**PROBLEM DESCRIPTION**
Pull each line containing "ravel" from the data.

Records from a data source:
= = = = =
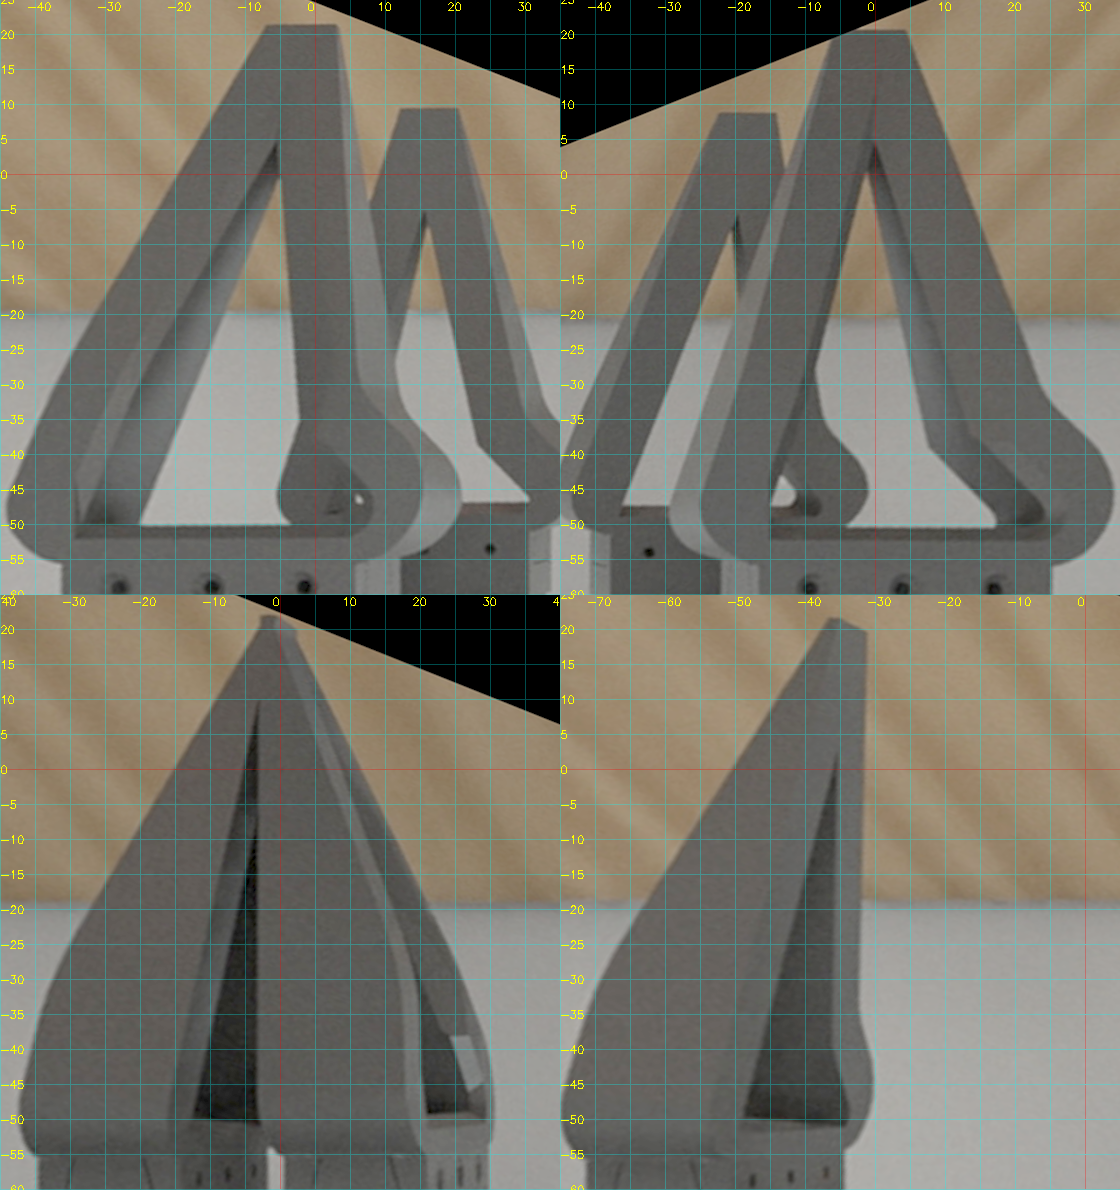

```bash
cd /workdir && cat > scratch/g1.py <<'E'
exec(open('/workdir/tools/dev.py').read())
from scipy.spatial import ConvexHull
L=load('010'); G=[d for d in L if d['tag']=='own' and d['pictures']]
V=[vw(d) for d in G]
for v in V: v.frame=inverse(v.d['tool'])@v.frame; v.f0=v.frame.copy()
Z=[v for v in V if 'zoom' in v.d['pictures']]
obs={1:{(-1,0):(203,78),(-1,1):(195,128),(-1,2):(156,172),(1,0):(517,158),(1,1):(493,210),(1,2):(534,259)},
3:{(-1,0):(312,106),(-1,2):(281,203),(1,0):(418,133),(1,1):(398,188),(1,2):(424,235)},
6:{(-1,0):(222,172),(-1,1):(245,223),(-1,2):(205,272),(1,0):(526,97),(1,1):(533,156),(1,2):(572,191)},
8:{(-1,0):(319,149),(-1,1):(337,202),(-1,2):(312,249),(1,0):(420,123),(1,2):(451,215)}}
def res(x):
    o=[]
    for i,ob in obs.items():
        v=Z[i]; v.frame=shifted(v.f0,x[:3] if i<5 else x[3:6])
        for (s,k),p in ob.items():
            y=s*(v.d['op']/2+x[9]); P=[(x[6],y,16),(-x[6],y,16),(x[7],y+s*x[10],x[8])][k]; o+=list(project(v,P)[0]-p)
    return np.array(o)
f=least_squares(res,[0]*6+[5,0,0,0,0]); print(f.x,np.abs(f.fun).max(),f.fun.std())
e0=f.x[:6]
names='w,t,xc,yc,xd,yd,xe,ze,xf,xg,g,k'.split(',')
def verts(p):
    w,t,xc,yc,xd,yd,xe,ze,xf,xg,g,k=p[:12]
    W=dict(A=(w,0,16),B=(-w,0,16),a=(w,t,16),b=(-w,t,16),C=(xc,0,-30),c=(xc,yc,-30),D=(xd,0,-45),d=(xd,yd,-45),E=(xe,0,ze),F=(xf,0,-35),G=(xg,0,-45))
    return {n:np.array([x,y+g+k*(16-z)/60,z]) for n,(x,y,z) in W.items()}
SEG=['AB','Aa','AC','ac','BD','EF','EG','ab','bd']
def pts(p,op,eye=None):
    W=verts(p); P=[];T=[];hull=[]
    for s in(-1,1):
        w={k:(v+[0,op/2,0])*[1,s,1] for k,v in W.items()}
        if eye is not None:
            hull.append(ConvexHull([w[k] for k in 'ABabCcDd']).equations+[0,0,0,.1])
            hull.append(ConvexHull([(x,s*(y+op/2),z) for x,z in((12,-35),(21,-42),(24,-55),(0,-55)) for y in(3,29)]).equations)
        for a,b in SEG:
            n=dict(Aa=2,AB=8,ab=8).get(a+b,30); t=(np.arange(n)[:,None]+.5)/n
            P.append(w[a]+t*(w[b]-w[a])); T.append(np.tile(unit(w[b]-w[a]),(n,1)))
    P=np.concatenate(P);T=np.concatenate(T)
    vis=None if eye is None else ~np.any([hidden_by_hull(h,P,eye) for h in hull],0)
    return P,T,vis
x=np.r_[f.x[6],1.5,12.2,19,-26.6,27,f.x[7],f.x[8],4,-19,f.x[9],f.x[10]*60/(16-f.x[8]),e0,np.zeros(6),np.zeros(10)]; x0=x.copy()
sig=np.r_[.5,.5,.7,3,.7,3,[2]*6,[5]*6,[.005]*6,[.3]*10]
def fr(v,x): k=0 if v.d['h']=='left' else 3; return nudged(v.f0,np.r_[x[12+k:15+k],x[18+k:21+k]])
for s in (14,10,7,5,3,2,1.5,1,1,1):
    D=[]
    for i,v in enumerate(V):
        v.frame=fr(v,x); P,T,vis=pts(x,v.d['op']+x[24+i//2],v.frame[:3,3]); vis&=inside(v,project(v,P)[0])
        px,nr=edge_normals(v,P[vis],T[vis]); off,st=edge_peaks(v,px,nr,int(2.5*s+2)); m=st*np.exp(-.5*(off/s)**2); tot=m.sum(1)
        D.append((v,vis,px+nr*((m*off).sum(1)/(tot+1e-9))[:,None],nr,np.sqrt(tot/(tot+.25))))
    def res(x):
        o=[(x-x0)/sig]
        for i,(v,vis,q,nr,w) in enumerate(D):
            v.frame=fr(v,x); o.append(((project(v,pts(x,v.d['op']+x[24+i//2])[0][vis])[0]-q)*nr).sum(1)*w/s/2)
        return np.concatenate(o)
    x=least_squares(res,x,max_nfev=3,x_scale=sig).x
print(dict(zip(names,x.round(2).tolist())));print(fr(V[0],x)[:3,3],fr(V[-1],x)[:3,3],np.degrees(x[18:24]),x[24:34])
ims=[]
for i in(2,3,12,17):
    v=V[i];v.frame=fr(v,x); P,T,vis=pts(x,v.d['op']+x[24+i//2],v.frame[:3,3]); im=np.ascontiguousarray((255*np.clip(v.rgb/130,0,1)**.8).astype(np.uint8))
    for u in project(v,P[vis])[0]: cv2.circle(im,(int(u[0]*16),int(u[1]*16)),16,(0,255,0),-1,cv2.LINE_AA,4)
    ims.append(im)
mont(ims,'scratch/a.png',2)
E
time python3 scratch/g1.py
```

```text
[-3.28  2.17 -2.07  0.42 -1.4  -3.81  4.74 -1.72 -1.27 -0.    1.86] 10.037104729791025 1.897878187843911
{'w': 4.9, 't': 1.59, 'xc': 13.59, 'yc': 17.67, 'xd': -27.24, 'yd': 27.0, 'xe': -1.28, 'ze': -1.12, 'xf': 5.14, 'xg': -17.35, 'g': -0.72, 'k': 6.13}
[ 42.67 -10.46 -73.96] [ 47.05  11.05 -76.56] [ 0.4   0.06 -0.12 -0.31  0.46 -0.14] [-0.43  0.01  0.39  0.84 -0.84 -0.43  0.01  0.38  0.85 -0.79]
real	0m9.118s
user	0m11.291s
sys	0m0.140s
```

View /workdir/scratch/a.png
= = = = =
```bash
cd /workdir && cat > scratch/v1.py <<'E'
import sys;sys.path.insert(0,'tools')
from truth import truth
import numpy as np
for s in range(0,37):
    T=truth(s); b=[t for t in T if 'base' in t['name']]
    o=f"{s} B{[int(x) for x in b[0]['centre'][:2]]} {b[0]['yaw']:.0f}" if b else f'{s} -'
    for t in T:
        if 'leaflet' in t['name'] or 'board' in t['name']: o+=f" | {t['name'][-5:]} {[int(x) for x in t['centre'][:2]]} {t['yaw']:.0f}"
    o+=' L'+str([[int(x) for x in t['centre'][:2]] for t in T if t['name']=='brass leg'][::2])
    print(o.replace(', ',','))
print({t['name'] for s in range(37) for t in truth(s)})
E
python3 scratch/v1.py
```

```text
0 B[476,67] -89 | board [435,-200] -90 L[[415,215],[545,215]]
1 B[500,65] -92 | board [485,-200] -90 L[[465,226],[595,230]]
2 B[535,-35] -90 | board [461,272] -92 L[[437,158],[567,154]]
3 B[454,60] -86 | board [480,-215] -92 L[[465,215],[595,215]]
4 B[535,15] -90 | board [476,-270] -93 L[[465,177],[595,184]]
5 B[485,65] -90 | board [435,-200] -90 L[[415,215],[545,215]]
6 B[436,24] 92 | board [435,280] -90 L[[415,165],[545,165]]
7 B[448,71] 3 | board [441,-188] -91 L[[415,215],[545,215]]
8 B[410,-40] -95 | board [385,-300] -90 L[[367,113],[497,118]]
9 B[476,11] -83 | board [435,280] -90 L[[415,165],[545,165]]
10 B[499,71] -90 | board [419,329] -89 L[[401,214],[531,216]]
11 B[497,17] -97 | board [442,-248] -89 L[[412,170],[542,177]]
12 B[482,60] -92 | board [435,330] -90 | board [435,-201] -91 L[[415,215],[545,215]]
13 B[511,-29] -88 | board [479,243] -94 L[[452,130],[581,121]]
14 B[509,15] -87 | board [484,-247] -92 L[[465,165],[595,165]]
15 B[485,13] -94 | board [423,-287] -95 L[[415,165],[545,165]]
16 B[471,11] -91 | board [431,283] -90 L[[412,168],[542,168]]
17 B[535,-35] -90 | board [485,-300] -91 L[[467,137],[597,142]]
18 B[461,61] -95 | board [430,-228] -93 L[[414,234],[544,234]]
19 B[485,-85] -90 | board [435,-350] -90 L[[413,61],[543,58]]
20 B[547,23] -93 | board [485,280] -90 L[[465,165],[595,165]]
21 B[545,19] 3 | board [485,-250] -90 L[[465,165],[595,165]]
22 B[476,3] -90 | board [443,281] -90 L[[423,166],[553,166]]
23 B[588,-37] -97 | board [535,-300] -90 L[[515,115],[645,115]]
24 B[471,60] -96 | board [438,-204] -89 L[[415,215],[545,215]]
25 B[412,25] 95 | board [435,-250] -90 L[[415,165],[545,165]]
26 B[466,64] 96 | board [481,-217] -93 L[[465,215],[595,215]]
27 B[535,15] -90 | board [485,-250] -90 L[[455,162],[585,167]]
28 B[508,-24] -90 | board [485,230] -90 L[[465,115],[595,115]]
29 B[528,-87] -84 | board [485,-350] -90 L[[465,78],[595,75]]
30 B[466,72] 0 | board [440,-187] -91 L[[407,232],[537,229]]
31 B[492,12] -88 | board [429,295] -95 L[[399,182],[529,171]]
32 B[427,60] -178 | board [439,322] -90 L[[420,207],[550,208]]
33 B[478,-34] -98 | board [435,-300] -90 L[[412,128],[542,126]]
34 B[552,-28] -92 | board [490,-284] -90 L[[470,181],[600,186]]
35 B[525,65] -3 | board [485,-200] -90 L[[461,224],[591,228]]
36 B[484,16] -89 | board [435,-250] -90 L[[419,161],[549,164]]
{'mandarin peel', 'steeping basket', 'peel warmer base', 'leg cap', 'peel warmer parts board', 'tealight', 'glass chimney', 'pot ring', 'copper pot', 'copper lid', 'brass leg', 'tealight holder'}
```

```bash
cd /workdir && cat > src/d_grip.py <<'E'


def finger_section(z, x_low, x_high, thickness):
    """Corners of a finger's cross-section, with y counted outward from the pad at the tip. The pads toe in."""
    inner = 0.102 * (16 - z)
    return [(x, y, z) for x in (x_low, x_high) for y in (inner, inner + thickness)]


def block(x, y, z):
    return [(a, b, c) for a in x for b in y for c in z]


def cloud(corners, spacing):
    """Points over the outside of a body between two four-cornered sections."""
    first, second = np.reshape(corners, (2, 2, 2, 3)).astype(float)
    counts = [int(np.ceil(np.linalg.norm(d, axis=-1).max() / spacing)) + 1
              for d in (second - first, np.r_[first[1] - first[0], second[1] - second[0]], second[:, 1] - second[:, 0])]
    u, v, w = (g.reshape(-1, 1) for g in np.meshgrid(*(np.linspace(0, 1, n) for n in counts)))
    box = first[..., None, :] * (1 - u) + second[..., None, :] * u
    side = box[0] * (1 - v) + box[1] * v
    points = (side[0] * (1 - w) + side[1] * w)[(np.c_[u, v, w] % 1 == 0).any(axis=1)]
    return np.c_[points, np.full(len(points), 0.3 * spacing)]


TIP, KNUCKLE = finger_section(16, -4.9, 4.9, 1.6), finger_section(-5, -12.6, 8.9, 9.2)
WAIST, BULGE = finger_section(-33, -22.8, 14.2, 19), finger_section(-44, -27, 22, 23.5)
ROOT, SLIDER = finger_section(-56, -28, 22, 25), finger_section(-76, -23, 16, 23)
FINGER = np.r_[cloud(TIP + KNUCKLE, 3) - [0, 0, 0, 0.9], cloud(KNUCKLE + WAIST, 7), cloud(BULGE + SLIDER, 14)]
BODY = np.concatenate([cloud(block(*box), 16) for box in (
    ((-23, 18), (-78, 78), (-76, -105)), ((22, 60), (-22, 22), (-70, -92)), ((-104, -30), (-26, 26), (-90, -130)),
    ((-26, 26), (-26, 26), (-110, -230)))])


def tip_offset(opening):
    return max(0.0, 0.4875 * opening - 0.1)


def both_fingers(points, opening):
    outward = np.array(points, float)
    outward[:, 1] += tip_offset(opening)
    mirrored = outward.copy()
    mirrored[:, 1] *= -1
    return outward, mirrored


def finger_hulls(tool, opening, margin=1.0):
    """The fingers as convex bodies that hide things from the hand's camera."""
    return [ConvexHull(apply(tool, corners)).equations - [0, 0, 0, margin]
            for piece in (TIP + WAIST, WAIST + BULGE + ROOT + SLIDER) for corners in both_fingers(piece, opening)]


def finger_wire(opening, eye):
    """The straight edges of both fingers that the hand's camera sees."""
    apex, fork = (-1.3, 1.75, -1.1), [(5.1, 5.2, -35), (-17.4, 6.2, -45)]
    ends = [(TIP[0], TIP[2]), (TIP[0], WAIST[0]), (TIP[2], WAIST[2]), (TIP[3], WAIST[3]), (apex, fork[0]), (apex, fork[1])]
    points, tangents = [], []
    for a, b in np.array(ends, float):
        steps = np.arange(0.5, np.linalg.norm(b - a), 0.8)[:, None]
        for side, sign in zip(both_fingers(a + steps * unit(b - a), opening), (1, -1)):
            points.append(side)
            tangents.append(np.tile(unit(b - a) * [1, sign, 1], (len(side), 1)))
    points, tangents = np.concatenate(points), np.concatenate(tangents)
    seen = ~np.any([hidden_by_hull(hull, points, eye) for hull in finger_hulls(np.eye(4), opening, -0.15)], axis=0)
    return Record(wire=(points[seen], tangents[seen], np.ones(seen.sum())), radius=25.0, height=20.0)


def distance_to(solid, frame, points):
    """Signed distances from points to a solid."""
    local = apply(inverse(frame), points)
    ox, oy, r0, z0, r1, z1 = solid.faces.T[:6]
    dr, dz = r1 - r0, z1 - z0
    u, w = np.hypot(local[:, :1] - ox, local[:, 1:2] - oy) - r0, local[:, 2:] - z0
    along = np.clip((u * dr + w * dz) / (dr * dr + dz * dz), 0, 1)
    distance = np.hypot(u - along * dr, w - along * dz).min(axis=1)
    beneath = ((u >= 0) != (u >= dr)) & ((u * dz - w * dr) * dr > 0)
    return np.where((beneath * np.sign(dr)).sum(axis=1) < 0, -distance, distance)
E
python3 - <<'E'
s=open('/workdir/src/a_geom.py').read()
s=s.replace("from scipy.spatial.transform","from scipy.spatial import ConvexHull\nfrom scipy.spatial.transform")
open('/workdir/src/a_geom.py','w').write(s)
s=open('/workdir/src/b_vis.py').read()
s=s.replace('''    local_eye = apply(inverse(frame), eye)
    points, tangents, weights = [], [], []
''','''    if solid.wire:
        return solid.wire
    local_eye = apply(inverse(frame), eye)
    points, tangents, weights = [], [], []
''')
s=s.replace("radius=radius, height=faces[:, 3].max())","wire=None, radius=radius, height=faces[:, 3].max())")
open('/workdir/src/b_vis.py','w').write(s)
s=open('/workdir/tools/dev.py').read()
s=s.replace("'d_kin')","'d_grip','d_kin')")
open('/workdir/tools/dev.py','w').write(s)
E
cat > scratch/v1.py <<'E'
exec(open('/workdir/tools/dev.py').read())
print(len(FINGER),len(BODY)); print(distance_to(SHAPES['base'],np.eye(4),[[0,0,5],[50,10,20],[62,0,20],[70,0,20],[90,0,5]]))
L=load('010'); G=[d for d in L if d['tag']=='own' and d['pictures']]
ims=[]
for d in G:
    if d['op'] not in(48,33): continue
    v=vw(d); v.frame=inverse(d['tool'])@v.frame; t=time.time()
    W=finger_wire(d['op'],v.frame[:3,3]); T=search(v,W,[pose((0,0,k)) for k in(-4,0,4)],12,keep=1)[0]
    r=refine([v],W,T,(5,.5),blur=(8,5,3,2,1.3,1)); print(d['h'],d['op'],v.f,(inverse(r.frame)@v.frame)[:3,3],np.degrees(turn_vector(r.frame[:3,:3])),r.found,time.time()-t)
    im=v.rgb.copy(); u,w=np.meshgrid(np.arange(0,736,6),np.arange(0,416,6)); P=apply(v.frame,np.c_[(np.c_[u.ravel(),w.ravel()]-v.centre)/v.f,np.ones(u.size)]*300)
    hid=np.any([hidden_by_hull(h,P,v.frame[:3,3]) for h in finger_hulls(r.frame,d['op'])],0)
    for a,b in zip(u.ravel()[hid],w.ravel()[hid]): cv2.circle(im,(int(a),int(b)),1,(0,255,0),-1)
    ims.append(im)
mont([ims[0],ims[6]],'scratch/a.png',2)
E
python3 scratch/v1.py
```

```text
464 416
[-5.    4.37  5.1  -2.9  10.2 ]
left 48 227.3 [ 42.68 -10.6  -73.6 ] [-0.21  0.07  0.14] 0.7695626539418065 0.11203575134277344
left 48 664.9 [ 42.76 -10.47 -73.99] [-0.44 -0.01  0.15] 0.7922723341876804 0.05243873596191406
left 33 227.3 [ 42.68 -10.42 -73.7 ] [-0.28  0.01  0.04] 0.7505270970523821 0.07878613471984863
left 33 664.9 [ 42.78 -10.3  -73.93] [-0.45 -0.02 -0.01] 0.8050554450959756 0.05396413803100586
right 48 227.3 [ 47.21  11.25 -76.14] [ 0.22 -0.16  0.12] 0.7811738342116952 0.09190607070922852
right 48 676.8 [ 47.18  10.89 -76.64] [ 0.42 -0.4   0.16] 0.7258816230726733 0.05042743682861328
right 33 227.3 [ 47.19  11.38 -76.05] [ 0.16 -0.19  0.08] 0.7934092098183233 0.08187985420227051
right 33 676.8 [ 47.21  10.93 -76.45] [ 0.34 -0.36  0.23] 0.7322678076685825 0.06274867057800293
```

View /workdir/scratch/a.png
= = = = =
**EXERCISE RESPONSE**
    im=v.rgb.copy(); u,w=np.meshgrid(np.arange(0,736,6),np.arange(0,416,6)); P=apply(v.frame,np.c_[(np.c_[u.ravel(),w.ravel()]-v.centre)/v.f,np.ones(u.size)]*300)
    for a,b in zip(u.ravel()[hid],w.ravel()[hid]): cv2.circle(im,(int(a),int(b)),1,(0,255,0),-1)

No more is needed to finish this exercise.